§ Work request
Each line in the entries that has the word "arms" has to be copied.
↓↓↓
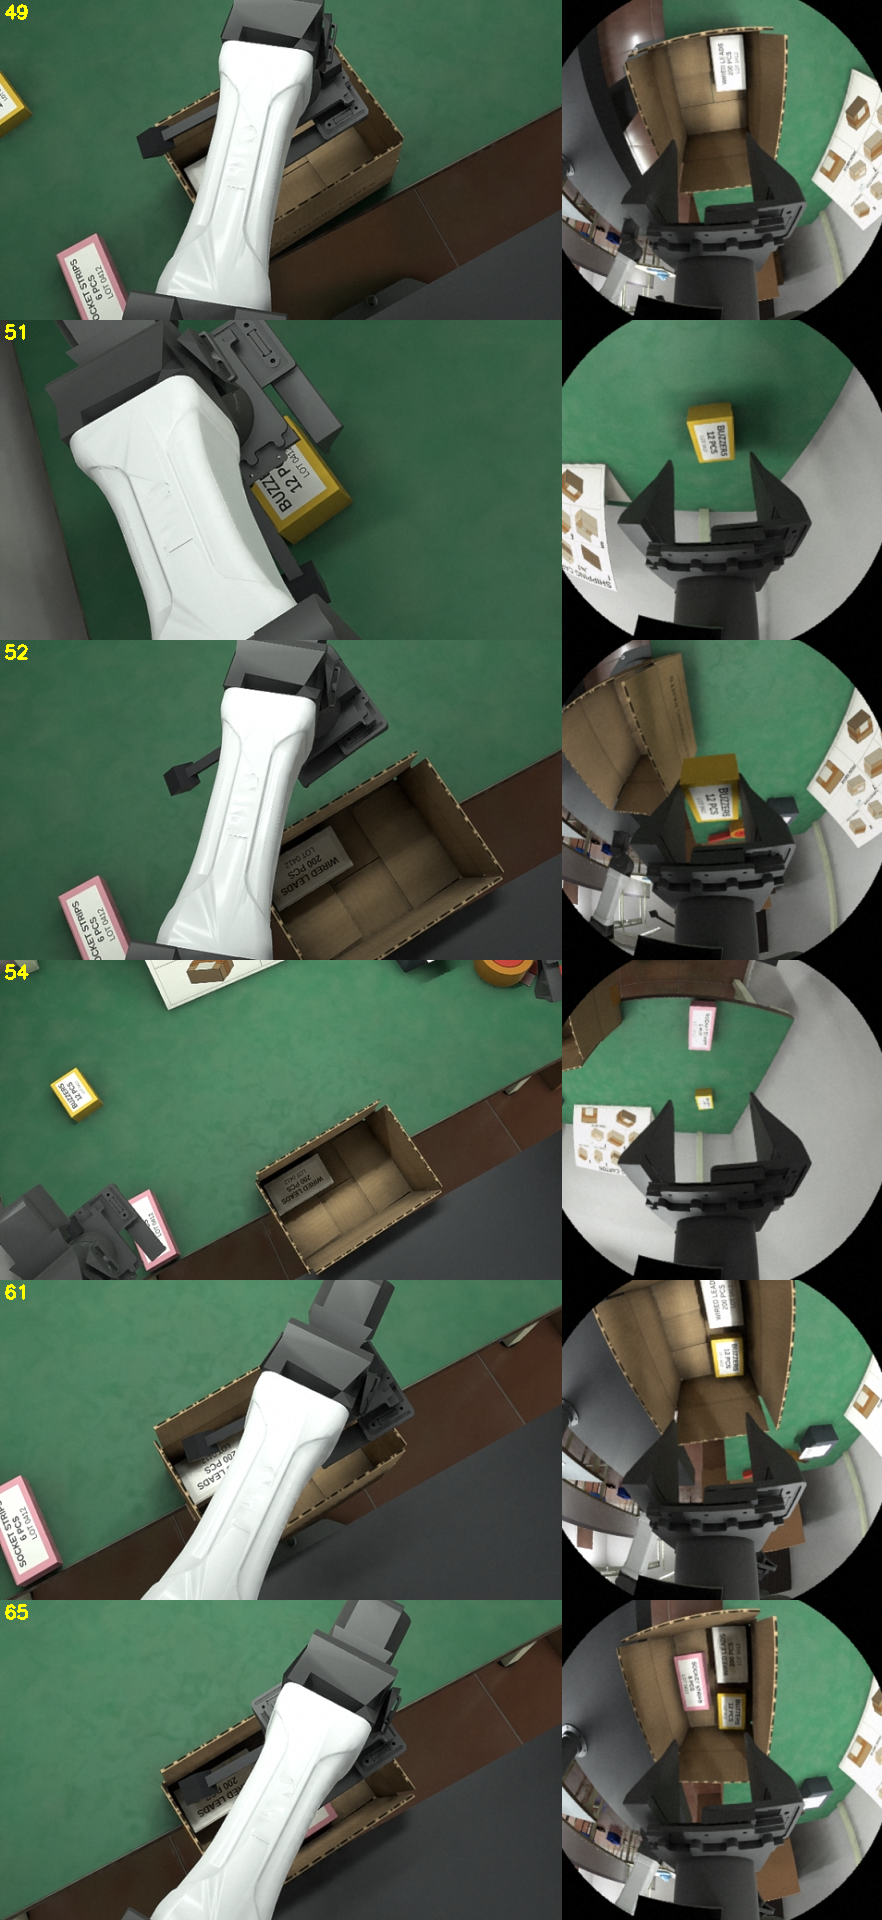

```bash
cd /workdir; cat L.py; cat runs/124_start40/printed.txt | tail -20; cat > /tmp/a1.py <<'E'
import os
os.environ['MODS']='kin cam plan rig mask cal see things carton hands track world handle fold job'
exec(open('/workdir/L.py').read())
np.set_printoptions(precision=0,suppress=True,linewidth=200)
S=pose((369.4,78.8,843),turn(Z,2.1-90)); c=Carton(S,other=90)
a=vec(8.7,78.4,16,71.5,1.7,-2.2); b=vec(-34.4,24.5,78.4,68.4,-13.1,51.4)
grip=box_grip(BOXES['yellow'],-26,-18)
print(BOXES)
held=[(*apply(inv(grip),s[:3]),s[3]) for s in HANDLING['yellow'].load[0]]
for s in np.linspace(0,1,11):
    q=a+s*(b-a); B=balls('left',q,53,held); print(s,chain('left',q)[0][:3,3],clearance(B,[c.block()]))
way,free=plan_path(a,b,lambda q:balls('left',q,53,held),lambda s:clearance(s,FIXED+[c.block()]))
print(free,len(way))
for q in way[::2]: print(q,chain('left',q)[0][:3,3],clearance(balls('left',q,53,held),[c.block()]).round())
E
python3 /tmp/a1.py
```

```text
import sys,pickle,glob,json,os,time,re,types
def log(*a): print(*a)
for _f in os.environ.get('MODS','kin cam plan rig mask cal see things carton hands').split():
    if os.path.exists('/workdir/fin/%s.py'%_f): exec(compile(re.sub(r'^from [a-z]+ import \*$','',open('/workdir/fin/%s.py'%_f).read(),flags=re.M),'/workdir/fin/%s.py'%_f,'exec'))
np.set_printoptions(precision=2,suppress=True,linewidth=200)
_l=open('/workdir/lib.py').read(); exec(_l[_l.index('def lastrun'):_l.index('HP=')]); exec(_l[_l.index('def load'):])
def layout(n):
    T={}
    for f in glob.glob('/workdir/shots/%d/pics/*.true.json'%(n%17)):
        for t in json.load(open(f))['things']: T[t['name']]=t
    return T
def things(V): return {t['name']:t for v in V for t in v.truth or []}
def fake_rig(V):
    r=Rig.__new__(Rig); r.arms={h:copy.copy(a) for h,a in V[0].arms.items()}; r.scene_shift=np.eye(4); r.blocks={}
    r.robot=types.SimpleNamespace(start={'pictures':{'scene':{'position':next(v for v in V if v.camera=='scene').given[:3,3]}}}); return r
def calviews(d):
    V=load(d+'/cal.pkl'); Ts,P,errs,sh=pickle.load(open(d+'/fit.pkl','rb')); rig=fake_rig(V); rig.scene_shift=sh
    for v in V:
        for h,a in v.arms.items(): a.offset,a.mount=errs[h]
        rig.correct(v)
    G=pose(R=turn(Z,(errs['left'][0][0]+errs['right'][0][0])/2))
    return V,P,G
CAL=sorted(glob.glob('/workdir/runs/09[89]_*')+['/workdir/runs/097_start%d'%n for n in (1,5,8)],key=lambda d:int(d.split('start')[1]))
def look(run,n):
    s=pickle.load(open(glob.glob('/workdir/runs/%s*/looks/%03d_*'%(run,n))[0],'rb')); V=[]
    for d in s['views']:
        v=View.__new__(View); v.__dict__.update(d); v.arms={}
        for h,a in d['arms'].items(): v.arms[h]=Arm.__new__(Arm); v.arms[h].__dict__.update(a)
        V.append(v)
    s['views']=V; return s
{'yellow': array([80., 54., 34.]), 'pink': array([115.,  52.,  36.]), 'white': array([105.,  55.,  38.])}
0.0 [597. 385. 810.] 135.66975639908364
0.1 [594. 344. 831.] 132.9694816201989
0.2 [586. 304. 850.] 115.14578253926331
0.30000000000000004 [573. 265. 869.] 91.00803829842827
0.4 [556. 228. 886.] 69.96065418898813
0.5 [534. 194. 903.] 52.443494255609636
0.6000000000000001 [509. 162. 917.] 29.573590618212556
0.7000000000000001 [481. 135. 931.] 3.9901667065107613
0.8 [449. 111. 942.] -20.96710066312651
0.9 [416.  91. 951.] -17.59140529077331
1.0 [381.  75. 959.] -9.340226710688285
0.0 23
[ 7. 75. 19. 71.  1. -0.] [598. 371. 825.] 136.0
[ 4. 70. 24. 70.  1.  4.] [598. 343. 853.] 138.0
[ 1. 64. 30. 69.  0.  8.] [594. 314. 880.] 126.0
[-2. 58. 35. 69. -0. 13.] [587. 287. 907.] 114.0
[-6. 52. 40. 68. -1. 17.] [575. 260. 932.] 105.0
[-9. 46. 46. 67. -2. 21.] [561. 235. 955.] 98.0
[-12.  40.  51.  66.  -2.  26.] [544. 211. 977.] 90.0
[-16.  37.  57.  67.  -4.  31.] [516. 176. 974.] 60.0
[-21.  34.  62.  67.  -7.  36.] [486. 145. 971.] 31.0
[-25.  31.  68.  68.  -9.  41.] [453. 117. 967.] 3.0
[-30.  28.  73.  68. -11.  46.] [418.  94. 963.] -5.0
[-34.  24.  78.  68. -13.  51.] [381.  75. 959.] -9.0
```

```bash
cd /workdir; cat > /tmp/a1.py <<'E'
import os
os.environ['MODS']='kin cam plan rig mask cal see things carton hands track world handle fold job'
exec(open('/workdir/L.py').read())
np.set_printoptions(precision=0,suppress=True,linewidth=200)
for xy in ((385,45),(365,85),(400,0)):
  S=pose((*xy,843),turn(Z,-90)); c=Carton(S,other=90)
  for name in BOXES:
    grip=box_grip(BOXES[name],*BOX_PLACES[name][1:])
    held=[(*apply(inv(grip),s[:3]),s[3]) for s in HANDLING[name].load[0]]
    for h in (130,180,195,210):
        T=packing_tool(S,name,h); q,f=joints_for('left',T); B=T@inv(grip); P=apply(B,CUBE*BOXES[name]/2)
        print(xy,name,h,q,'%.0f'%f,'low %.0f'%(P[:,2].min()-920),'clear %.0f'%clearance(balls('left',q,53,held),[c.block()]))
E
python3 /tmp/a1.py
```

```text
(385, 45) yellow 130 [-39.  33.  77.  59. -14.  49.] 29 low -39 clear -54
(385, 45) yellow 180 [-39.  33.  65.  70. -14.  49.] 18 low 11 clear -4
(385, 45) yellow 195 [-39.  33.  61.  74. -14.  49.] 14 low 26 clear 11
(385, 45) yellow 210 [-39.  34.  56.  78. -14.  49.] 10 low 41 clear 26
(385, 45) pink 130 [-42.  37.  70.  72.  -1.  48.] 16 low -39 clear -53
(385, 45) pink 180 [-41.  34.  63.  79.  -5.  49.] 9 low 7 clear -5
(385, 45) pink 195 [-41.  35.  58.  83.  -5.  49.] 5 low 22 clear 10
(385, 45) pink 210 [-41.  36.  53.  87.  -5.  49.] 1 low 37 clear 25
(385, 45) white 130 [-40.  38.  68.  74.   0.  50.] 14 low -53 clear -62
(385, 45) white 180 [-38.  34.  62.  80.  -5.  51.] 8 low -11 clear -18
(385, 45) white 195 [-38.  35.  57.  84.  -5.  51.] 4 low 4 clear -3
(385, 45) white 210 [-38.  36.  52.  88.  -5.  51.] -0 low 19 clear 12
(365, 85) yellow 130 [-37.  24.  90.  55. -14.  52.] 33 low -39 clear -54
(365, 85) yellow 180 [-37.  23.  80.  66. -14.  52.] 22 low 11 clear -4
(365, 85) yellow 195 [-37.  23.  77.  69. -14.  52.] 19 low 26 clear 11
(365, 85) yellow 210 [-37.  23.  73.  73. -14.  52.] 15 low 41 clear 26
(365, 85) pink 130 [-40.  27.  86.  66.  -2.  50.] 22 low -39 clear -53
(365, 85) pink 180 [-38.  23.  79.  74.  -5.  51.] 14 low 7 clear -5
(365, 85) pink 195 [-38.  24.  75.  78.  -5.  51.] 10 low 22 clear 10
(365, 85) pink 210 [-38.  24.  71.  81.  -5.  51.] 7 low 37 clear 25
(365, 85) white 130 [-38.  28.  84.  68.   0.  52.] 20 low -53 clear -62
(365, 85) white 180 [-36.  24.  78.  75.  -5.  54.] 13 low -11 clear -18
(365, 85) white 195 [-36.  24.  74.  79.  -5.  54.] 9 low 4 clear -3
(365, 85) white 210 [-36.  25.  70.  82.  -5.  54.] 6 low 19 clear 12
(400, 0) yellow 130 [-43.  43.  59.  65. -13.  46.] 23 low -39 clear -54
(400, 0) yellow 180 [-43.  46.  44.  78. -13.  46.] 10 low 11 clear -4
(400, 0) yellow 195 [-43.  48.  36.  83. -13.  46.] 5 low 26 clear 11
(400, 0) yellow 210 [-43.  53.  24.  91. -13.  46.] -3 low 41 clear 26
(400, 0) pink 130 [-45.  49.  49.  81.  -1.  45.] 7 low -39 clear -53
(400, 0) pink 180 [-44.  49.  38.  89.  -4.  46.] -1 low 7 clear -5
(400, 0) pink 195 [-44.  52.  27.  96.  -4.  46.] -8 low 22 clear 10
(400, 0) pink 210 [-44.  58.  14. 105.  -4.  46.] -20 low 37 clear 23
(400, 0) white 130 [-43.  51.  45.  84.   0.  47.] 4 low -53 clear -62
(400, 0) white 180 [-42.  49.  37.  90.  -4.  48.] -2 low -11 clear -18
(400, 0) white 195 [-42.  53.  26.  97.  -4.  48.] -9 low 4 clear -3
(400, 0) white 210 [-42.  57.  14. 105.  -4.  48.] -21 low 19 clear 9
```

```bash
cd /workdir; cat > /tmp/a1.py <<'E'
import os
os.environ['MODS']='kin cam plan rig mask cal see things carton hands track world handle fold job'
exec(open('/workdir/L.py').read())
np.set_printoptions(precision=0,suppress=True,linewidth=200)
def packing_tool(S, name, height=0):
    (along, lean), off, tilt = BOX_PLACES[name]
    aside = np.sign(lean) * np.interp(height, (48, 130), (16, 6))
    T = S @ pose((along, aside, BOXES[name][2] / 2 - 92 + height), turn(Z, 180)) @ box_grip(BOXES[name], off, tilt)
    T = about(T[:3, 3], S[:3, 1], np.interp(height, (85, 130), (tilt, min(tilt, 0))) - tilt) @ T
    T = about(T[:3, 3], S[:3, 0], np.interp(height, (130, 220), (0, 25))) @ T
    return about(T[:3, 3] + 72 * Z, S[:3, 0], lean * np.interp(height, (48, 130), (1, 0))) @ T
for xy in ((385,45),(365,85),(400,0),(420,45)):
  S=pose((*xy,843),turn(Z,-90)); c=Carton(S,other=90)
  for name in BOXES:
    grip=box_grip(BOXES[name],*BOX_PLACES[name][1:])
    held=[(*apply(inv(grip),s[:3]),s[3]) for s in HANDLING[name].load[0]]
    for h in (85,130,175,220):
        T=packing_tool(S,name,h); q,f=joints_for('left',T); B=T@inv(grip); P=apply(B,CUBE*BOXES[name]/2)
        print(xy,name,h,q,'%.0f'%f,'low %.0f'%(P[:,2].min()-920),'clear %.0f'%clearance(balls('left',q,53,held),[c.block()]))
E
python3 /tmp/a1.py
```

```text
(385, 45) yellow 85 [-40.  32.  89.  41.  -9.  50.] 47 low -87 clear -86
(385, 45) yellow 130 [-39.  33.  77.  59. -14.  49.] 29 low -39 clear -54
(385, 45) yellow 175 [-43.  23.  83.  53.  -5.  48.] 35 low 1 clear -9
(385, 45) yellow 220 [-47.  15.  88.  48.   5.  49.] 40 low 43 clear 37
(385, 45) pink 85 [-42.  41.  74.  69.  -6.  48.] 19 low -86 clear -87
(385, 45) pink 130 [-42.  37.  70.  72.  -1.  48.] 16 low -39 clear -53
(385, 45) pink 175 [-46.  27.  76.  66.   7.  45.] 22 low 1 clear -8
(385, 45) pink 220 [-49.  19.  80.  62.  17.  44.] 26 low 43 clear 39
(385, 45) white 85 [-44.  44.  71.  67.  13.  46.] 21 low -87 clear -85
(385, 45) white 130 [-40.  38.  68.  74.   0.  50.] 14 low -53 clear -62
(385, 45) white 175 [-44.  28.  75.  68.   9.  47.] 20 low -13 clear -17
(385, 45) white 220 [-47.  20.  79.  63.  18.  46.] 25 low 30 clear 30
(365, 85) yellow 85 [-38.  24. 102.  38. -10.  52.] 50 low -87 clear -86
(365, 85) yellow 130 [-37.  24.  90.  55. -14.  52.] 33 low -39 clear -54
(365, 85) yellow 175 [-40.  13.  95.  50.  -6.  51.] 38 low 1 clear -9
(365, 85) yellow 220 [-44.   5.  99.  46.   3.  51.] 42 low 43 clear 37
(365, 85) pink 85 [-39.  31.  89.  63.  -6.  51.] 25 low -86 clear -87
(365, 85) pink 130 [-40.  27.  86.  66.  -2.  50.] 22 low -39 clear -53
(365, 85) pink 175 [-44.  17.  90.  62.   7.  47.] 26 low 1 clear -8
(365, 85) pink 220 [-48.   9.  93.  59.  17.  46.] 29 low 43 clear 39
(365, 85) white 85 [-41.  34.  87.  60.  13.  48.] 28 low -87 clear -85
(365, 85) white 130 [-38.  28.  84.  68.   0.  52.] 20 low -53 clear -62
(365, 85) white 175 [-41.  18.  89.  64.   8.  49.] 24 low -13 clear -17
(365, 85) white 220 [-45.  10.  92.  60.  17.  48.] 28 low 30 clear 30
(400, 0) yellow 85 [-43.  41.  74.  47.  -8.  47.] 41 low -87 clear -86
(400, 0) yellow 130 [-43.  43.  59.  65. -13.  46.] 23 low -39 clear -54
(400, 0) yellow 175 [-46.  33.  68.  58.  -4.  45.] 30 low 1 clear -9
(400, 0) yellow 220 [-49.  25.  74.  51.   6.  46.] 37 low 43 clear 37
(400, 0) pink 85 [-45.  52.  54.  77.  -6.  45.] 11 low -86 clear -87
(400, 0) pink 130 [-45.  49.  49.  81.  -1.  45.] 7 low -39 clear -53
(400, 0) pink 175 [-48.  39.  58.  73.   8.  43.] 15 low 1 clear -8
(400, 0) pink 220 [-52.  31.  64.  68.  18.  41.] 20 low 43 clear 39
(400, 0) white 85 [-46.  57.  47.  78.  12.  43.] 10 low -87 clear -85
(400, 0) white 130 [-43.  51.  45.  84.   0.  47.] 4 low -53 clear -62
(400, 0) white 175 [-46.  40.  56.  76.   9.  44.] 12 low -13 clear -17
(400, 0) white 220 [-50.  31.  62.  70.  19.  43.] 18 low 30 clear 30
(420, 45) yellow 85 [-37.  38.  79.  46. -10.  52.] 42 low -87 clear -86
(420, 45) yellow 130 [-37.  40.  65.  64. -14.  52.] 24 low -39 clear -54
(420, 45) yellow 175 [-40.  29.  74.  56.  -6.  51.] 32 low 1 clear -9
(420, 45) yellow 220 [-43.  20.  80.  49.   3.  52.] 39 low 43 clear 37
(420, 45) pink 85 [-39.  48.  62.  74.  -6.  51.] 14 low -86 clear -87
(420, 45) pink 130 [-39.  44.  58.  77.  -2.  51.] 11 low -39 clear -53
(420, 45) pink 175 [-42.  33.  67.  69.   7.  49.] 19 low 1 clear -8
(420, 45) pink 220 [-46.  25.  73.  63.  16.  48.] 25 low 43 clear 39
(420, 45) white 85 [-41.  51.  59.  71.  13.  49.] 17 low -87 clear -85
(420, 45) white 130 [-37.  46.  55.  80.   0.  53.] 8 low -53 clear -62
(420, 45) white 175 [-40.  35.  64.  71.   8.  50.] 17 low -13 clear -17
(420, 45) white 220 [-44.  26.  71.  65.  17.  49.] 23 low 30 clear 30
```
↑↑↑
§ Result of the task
    r=Rig.__new__(Rig); r.arms={h:copy.copy(a) for h,a in V[0].arms.items()}; r.scene_shift=np.eye(4); r.blocks={}
        for h,a in v.arms.items(): a.offset,a.mount=errs[h]
        v=View.__new__(View); v.__dict__.update(d); v.arms={}
        for h,a in d['arms'].items(): v.arms[h]=Arm.__new__(Arm); v.arms[h].__dict__.update(a)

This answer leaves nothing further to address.